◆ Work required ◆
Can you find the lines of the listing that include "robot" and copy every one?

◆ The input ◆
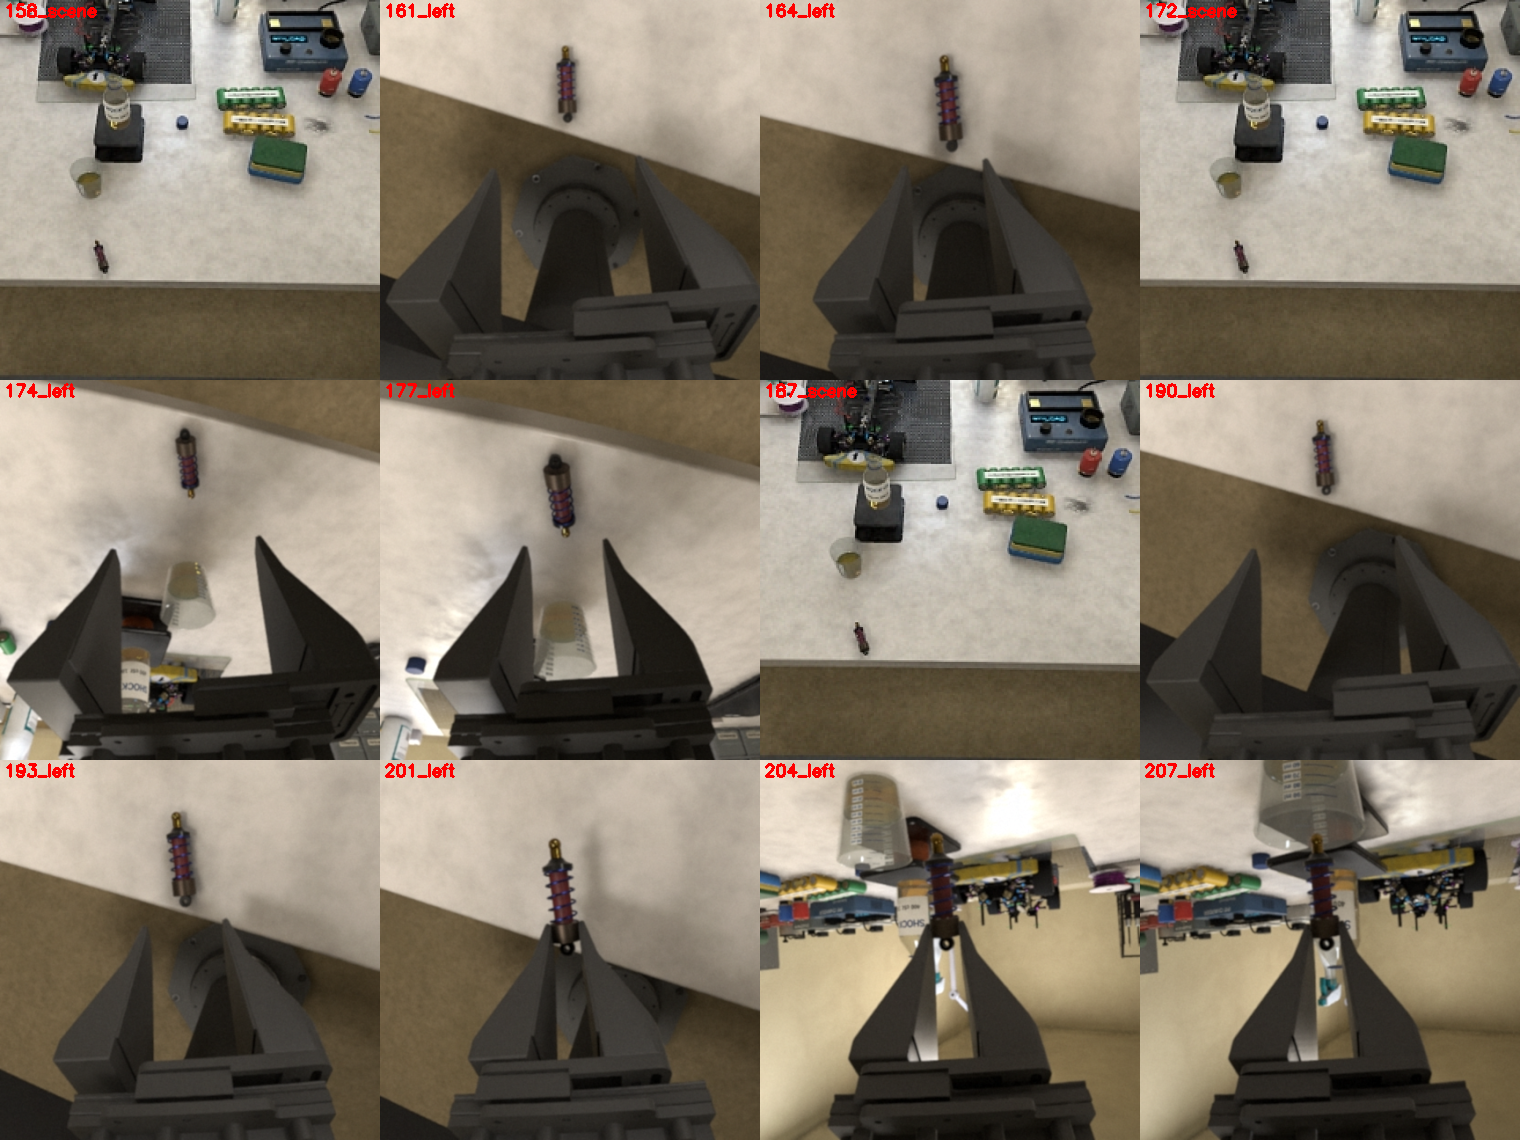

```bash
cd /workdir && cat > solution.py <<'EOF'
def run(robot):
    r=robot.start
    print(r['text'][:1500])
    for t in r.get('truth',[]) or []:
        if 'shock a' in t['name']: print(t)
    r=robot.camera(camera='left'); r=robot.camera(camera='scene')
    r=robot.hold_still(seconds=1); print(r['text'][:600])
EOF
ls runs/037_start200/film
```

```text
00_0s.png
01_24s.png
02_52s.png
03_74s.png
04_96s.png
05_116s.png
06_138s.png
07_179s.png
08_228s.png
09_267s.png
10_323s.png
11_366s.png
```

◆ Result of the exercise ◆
def run(robot):
    r=robot.start
    r=robot.camera(camera='left'); r=robot.camera(camera='scene')
    r=robot.hold_still(seconds=1); print(r['text'][:600])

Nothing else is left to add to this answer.